Democrats have proposed an updated electric car incentive program at the federal level, which would go through their $3.5 trillion social spending bill.
It would remove the limit on the number of vehicles and replace it with a timeline, introduce a higher payout up to $12,500 and make it point-of-sale, but there are also new restrictions that would put Tesla at a $4,500 disadvantage.
Ever since President Joe Biden took over the White House and the Democrats achieved a majority in both the House and the Senate, they have made it clear that they plan to reform the federal EV incentive program.
The current program has some important flaws. The main one is that it caps the $7,500 tax credit to 200,000 electric vehicles per manufacturer.
It puts automakers who were early proponents of electric vehicles, like Tesla and GM, at a disadvantage.
The second biggest problem is that the incentive takes the form of a $7,500 tax credit, which requires you to have the equivalent federal tax burden, and it is only applied on your next taxes.
Over the last year, there have been several proposals to reform the EV incentive.
The latest one is the Clean Energy for America Act, which would increase the incentive to up to $12,500 and remove the threshold of 200,000 EVs delivered by manufacturers.
Now the House Ways and Means Committee has approved a new version of the EV incentive program as part of their $3.5 trillion social spending bill.
Here are the main changes:
- Remove the 200,000 vehicles per manufacturer cap
- Keep the $7,500 incentive for new electric cars for 5 years
- Make the $7,500 incentive a point-of-sale discount instead of tax credit
- EVs with battery pack smaller than 40 kWh are limited to a $4,000 incentive
- Add an additional $4,500 for EV assembled at union factories
- Add another $500 for EVs using battery packs with 50% of components (including cells) are made in the US
- After the first 5 years, the $7,500 becomes only for US-made electric vehicles and it applies for another 5 years.
- They are introduce price limits on the EVs eligible for the incentives:
- Sedans under $55,000
- SUVs under $69,000
- Pickup trucks under $74,000
- Vans under $54,000
- They are also introducing caps on income to get access to the incentives, but they are fairly high at an adjusted gross income of up to $400,000 for individuals and up to $800,000 for joint filers.
As usual, these terms could change as the bill goes through the legislative process.
These changes are mostly positive. I like that they are giving foreign automakers a grace period. That will be really helpful to not slow the momentum of EV adoption in the US.
The 10-year period is more than enough to support EV adoption.
As for the price limits, I think they are high enough if not a little too high for the SUVs and pickup trucks.
My main issue is with the $4,500 additional incentive to electric vehicles that are coming out of union factories.
That has nothing to do with the reason we should be discounting EVs versus fossil fuel-powered vehicles.
The reason is to account for the cost to the environment and health that comes with burning gas. It has nothing to do with whether employees making those vehicles, electric or not, are part of a union.
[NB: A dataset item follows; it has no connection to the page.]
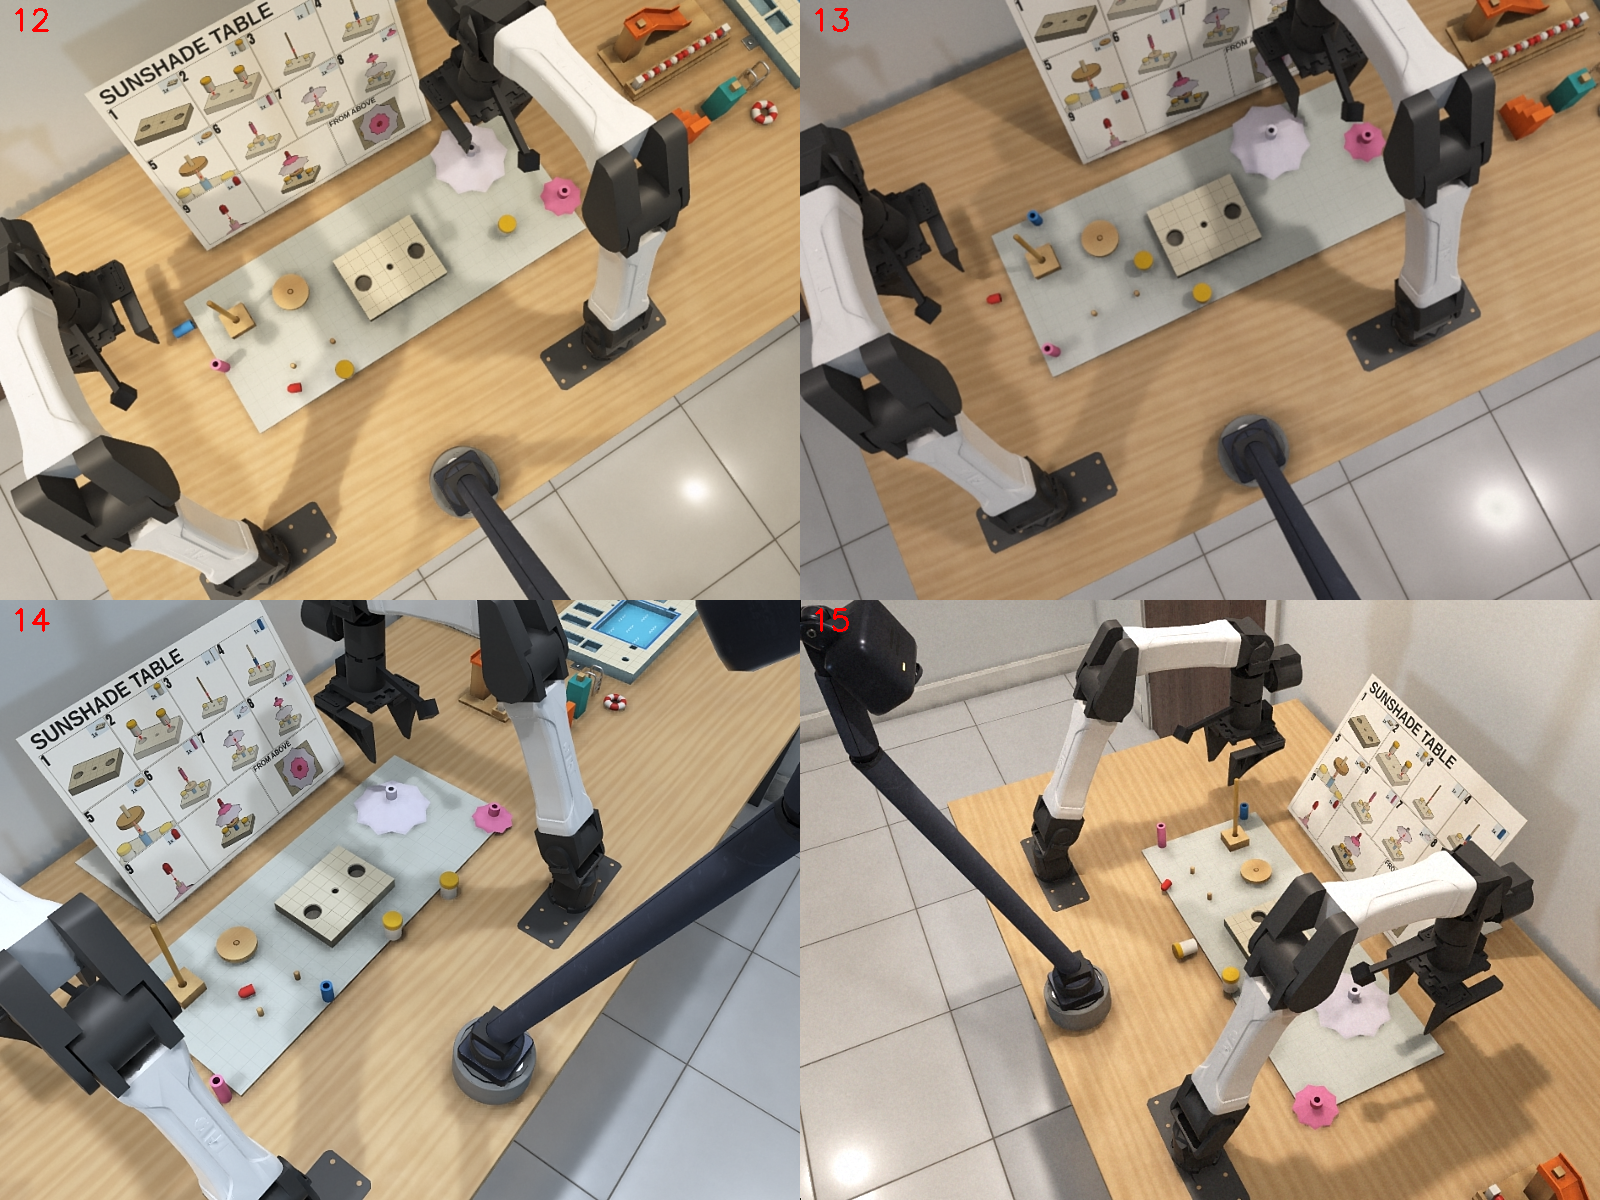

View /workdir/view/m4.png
The company most affected by this is going to be Tesla since their employees have not unionized.
I can’t help but think that this is a politically motivated move rather than a pro-environment move, which is disappointing.
However, I’m not going to complain too much because I think $7,500 is plenty of money for an EV incentive and $12,000 is likely too much in most cases.
The result is just really a $4,500 disadvantage to Tesla, which the company will have no problem with considering they have still been dominating the US market over the last two years with a $7,500 disadvantage.